Wartime Elections Act


The Canadian Wartime Elections Act was a bill passed on September 20, 1917 by the Conservative government of Robert Borden during the Conscription Crisis of 1917 and was instrumental in pushing Liberals to join the Conservatives in the formation of the Canadian Unionist government. While the bill was an explicit attempt to get more votes for the government, it was also the first act giving women the vote in federal elections.
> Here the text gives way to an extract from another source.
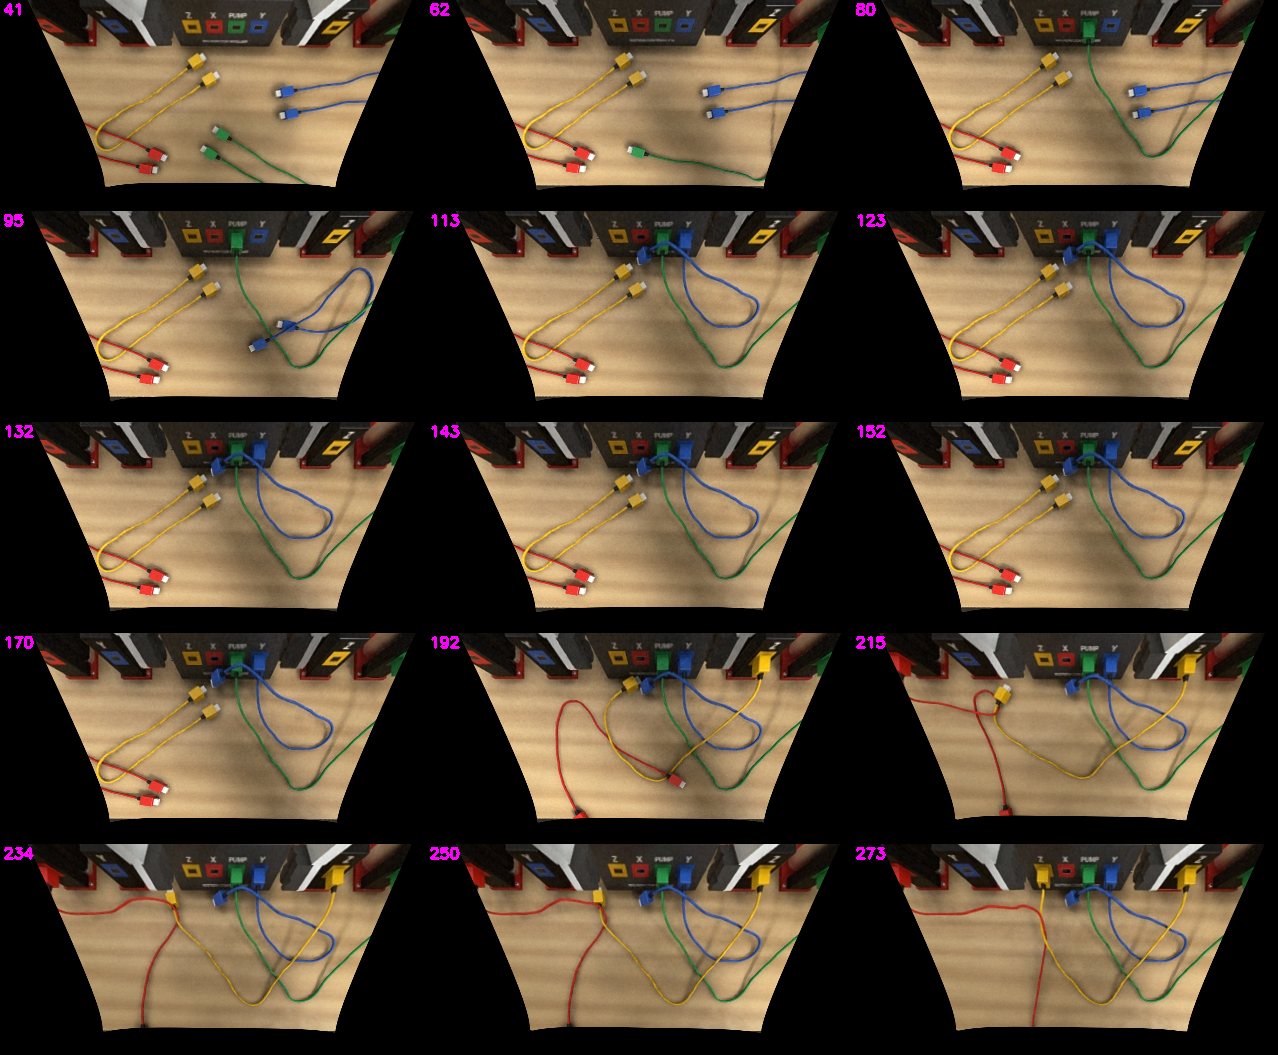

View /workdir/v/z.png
The Act gave the vote to the wives, widows, mothers, and sisters of soldiers serving overseas. They were the first women ever to be able to vote in Canadian federal elections and were also a group that was strongly in favour of conscription. The act also disenfranchised "enemy-alien" citizens naturalized after March 31, 1902 ; this meaning primarily German, Ukrainian, and Polish Canadians. Doukhobors, only in British Columbia, were partially disenfranchised for 37 years — 1919 to 1956 — first in provincial and then in 1934 in federal elections, but not in municipal or school board elections, because politicians feared their leader could dictate them to vote en block to influence an election. At the time the act was passed, it was justified through the patriotic fever surrounding World War I. While it was opposed by those who were disenfranchised and other opponents of the government, it was widely supported by the majority of Canadians.
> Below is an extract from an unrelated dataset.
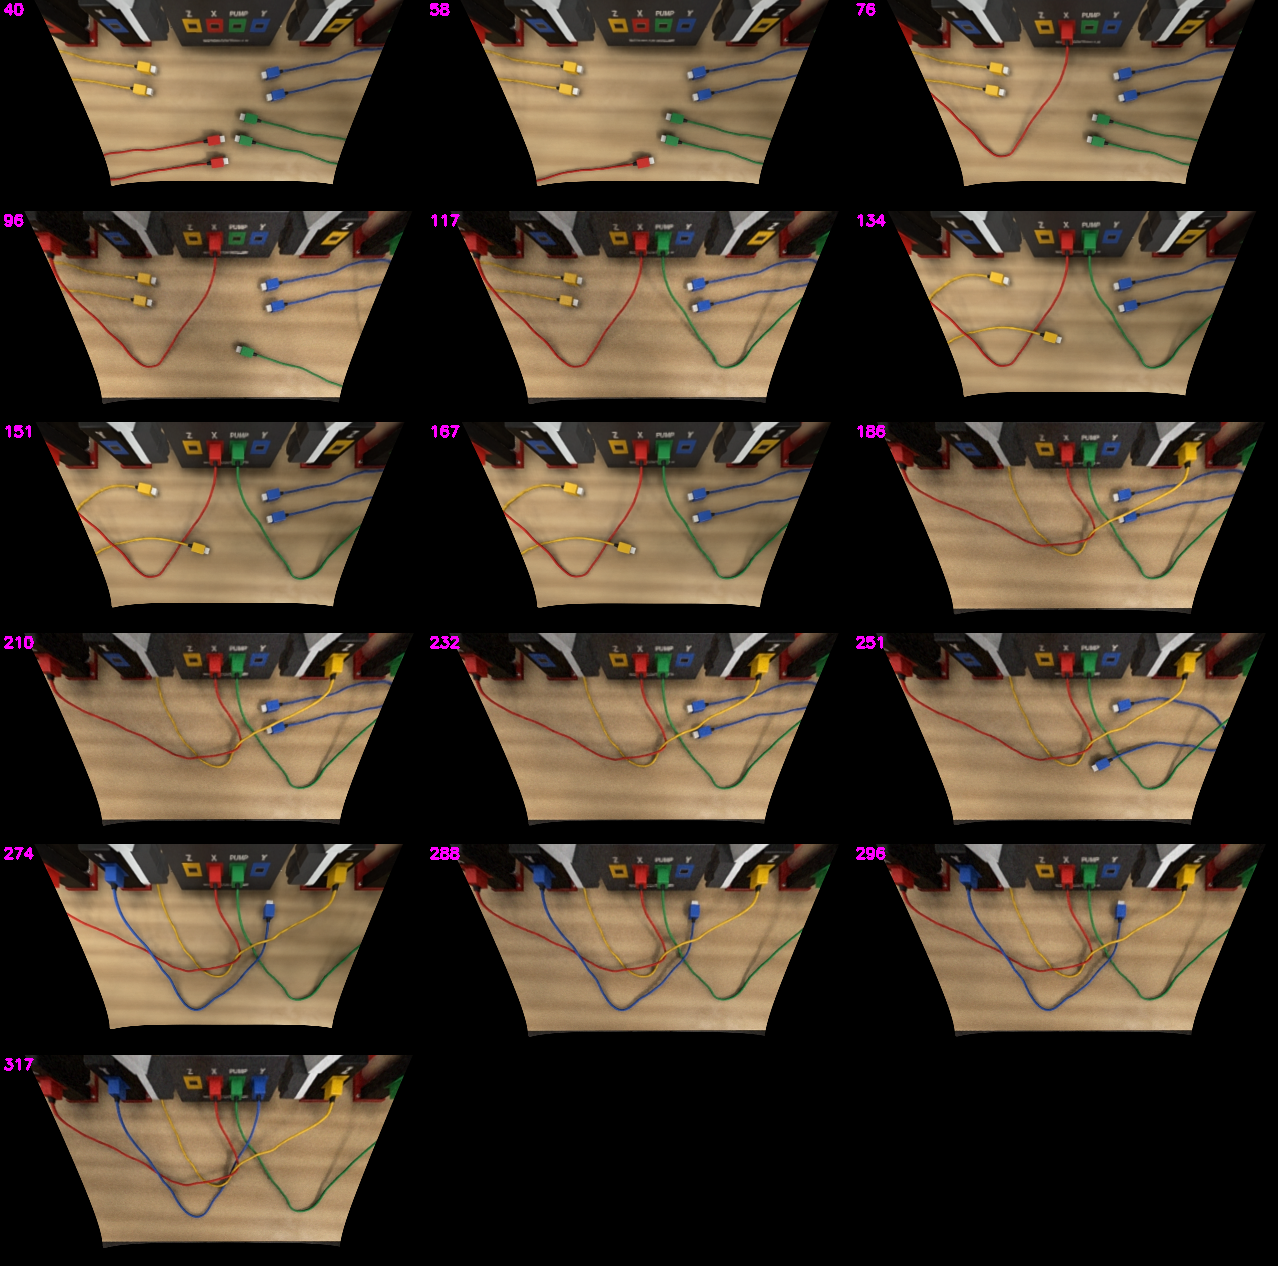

The act was coupled with the Military Voters Act that further skewed the vote in favour of the Unionists. The two laws were effective in helping the government be re-elected in the 1917 election, but the Unionists were elected by a large enough margin that they would have won anyway. In the long run, however, the laws so alienated French-Canadians and recent immigrants that they would vote Liberal for decades, greatly hurting the Conservative Party.
After the war, the Act was repealed. Most women were enfranchised as of 24 May 1918.